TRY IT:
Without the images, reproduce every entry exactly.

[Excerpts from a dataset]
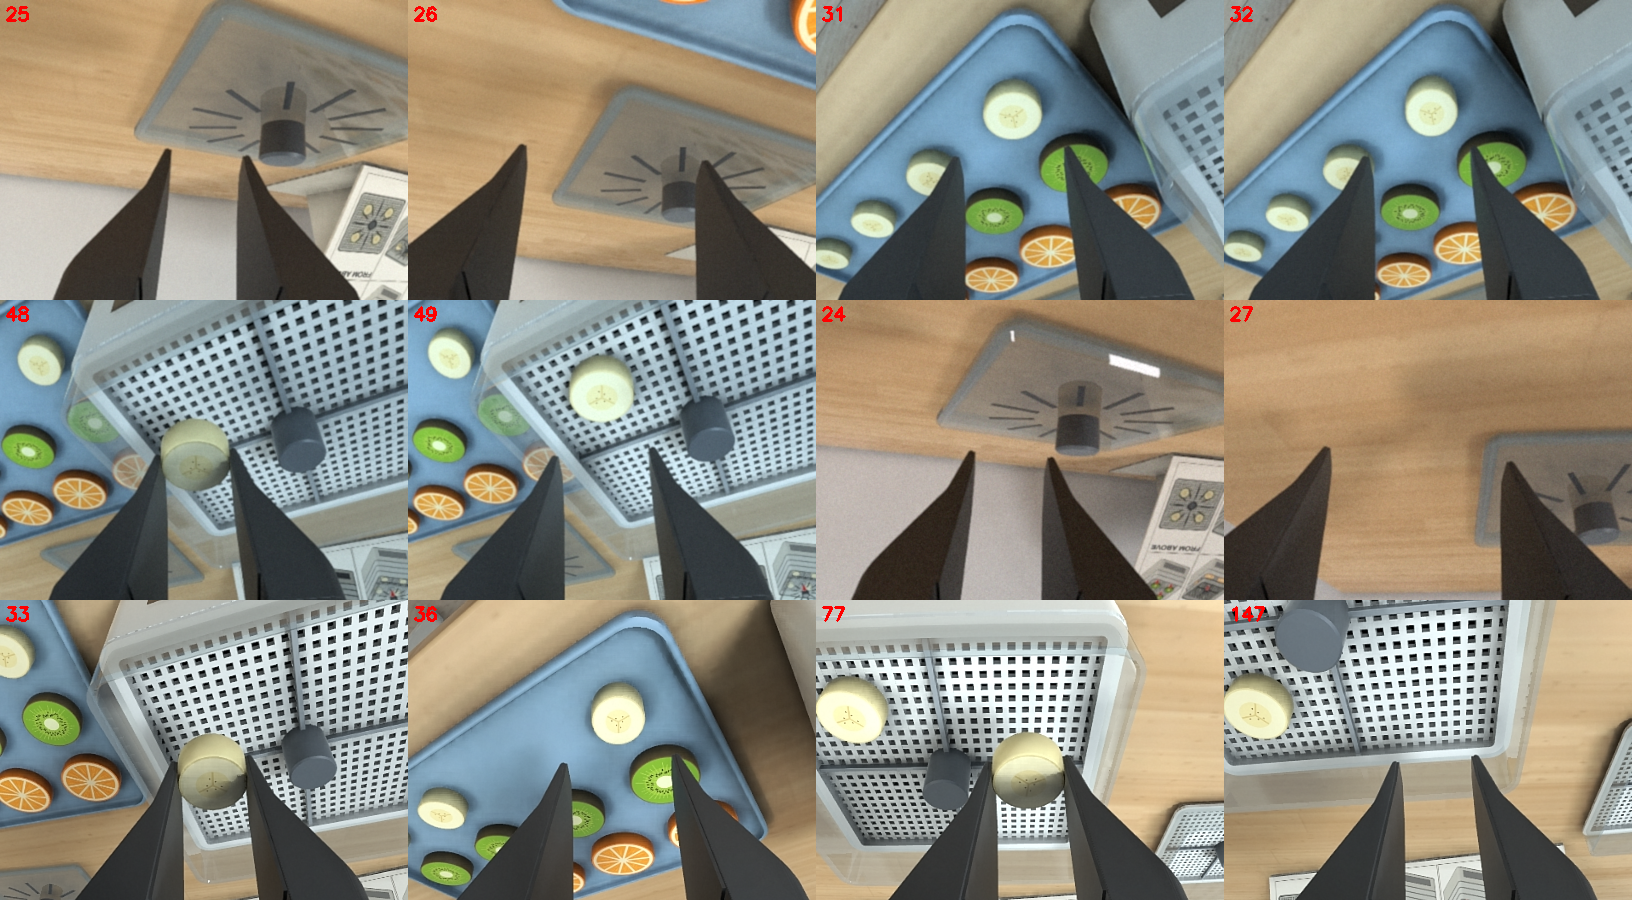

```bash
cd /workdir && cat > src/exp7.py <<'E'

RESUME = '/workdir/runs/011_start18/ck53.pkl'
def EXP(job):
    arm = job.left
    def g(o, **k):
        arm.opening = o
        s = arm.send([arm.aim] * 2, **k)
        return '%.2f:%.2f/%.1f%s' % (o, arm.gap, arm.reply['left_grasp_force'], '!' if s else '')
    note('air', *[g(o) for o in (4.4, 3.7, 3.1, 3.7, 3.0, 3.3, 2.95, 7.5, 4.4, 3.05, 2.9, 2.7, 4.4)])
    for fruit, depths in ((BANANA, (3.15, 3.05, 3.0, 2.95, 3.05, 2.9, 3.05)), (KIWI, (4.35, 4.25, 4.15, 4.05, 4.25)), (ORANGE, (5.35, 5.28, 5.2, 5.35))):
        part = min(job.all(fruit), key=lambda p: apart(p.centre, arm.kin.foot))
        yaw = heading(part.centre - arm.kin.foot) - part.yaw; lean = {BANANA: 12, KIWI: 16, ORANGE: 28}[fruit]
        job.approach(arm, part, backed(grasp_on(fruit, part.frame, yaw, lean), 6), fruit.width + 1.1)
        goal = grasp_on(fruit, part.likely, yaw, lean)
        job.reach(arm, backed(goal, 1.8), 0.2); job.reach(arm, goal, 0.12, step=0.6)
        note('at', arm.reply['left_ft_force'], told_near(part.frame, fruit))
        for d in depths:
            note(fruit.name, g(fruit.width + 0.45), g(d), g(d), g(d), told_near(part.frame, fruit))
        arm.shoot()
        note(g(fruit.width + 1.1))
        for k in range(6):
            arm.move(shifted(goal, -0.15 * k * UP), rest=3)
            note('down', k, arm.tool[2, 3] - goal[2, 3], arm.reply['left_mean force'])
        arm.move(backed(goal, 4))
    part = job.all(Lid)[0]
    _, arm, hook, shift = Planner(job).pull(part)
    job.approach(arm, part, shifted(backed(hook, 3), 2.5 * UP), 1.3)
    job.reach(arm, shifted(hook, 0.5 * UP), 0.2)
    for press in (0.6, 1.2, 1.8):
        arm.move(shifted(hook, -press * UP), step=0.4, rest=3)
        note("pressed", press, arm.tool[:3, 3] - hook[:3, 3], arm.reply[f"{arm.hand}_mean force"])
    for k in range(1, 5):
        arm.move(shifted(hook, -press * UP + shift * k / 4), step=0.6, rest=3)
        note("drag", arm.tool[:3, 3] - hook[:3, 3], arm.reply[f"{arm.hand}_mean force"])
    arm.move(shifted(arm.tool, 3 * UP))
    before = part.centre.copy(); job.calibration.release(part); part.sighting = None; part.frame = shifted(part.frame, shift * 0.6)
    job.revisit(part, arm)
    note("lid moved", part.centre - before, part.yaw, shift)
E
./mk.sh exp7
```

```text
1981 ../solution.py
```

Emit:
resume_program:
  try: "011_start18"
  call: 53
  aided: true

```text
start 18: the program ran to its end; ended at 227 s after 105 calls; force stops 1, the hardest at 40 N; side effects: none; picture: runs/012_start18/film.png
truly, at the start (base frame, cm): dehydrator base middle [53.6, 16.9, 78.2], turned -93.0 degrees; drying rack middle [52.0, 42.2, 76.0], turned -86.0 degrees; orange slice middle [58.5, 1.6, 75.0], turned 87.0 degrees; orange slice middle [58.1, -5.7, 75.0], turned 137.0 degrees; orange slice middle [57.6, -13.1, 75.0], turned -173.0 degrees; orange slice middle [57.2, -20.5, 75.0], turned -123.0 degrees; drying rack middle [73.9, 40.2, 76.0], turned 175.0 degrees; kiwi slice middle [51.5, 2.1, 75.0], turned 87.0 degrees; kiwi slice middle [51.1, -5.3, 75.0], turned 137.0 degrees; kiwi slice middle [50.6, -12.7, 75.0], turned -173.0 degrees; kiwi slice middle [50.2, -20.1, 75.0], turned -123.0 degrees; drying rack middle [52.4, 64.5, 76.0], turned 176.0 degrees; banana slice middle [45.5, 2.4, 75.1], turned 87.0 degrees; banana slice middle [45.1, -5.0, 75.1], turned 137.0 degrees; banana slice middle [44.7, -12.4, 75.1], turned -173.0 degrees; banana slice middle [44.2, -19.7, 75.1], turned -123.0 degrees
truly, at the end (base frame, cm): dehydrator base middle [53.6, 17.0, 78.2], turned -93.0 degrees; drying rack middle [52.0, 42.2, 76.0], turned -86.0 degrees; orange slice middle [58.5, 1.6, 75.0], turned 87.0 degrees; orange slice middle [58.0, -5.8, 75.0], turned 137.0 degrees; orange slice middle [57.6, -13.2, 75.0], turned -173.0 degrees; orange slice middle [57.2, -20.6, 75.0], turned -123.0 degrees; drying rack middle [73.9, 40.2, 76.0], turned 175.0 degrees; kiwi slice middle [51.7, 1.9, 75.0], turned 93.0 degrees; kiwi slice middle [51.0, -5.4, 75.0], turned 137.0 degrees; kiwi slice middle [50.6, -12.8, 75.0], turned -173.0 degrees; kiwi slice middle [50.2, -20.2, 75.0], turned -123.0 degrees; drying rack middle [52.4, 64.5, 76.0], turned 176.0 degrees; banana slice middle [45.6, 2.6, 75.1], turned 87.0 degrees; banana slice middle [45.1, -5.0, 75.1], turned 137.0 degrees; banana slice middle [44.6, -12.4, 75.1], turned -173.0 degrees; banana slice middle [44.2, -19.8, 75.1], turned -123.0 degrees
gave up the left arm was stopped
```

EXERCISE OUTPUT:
```bash
cd /workdir && cat > src/exp7.py <<'E'

RESUME = '/workdir/runs/011_start18/ck53.pkl'
def EXP(job):
    arm = job.left
    def g(o, **k):
        arm.opening = o
        s = arm.send([arm.aim] * 2, **k)
        return '%.2f:%.2f/%.1f%s' % (o, arm.gap, arm.reply['left_grasp_force'], '!' if s else '')
    note('air', *[g(o) for o in (4.4, 3.7, 3.1, 3.7, 3.0, 3.3, 2.95, 7.5, 4.4, 3.05, 2.9, 2.7, 4.4)])
    for fruit, depths in ((BANANA, (3.15, 3.05, 3.0, 2.95, 3.05, 2.9, 3.05)), (KIWI, (4.35, 4.25, 4.15, 4.05, 4.25)), (ORANGE, (5.35, 5.28, 5.2, 5.35))):
        part = min(job.all(fruit), key=lambda p: apart(p.centre, arm.kin.foot))
        yaw = heading(part.centre - arm.kin.foot) - part.yaw; lean = {BANANA: 12, KIWI: 16, ORANGE: 28}[fruit]
        job.approach(arm, part, backed(grasp_on(fruit, part.frame, yaw, lean), 6), fruit.width + 1.1)
        goal = grasp_on(fruit, part.likely, yaw, lean)
        job.reach(arm, backed(goal, 1.8), 0.2); job.reach(arm, goal, 0.12, step=0.6)
        note('at', arm.reply['left_ft_force'], told_near(part.frame, fruit))
        for d in depths:
            note(fruit.name, g(fruit.width + 0.45), g(d), g(d), g(d), told_near(part.frame, fruit))
        arm.shoot()
        note(g(fruit.width + 1.1))
        for k in range(6):
            arm.move(shifted(goal, -0.15 * k * UP), rest=3)
            note('down', k, arm.tool[2, 3] - goal[2, 3], arm.reply['left_mean force'])
        arm.move(backed(goal, 4))
    part = job.all(Lid)[0]
    _, arm, hook, shift = Planner(job).pull(part)
    job.approach(arm, part, shifted(backed(hook, 3), 2.5 * UP), 1.3)
    job.reach(arm, shifted(hook, 0.5 * UP), 0.2)
    for press in (0.6, 1.2, 1.8):
        arm.move(shifted(hook, -press * UP), step=0.4, rest=3)
        note("pressed", press, arm.tool[:3, 3] - hook[:3, 3], arm.reply[f"{arm.hand}_mean force"])
    for k in range(1, 5):
        arm.move(shifted(hook, -press * UP + shift * k / 4), step=0.6, rest=3)
        note("drag", arm.tool[:3, 3] - hook[:3, 3], arm.reply[f"{arm.hand}_mean force"])
    arm.move(shifted(arm.tool, 3 * UP))
    before = part.centre.copy(); job.calibration.release(part); part.sighting = None; part.frame = shifted(part.frame, shift * 0.6)
    job.revisit(part, arm)
    note("lid moved", part.centre - before, part.yaw, shift)
E
./mk.sh exp7
```

```text
1981 ../solution.py
```

Emit:
resume_program:
  try: "011_start18"
  call: 53
  aided: true

```text
start 18: the program ran to its end; ended at 227 s after 105 calls; force stops 1, the hardest at 40 N; side effects: none; picture: runs/012_start18/film.png
truly, at the start (base frame, cm): dehydrator base middle [53.6, 16.9, 78.2], turned -93.0 degrees; drying rack middle [52.0, 42.2, 76.0], turned -86.0 degrees; orange slice middle [58.5, 1.6, 75.0], turned 87.0 degrees; orange slice middle [58.1, -5.7, 75.0], turned 137.0 degrees; orange slice middle [57.6, -13.1, 75.0], turned -173.0 degrees; orange slice middle [57.2, -20.5, 75.0], turned -123.0 degrees; drying rack middle [73.9, 40.2, 76.0], turned 175.0 degrees; kiwi slice middle [51.5, 2.1, 75.0], turned 87.0 degrees; kiwi slice middle [51.1, -5.3, 75.0], turned 137.0 degrees; kiwi slice middle [50.6, -12.7, 75.0], turned -173.0 degrees; kiwi slice middle [50.2, -20.1, 75.0], turned -123.0 degrees; drying rack middle [52.4, 64.5, 76.0], turned 176.0 degrees; banana slice middle [45.5, 2.4, 75.1], turned 87.0 degrees; banana slice middle [45.1, -5.0, 75.1], turned 137.0 degrees; banana slice middle [44.7, -12.4, 75.1], turned -173.0 degrees; banana slice middle [44.2, -19.7, 75.1], turned -123.0 degrees
truly, at the end (base frame, cm): dehydrator base middle [53.6, 17.0, 78.2], turned -93.0 degrees; drying rack middle [52.0, 42.2, 76.0], turned -86.0 degrees; orange slice middle [58.5, 1.6, 75.0], turned 87.0 degrees; orange slice middle [58.0, -5.8, 75.0], turned 137.0 degrees; orange slice middle [57.6, -13.2, 75.0], turned -173.0 degrees; orange slice middle [57.2, -20.6, 75.0], turned -123.0 degrees; drying rack middle [73.9, 40.2, 76.0], turned 175.0 degrees; kiwi slice middle [51.7, 1.9, 75.0], turned 93.0 degrees; kiwi slice middle [51.0, -5.4, 75.0], turned 137.0 degrees; kiwi slice middle [50.6, -12.8, 75.0], turned -173.0 degrees; kiwi slice middle [50.2, -20.2, 75.0], turned -123.0 degrees; drying rack middle [52.4, 64.5, 76.0], turned 176.0 degrees; banana slice middle [45.6, 2.6, 75.1], turned 87.0 degrees; banana slice middle [45.1, -5.0, 75.1], turned 137.0 degrees; banana slice middle [44.6, -12.4, 75.1], turned -173.0 degrees; banana slice middle [44.2, -19.8, 75.1], turned -123.0 degrees
gave up the left arm was stopped
```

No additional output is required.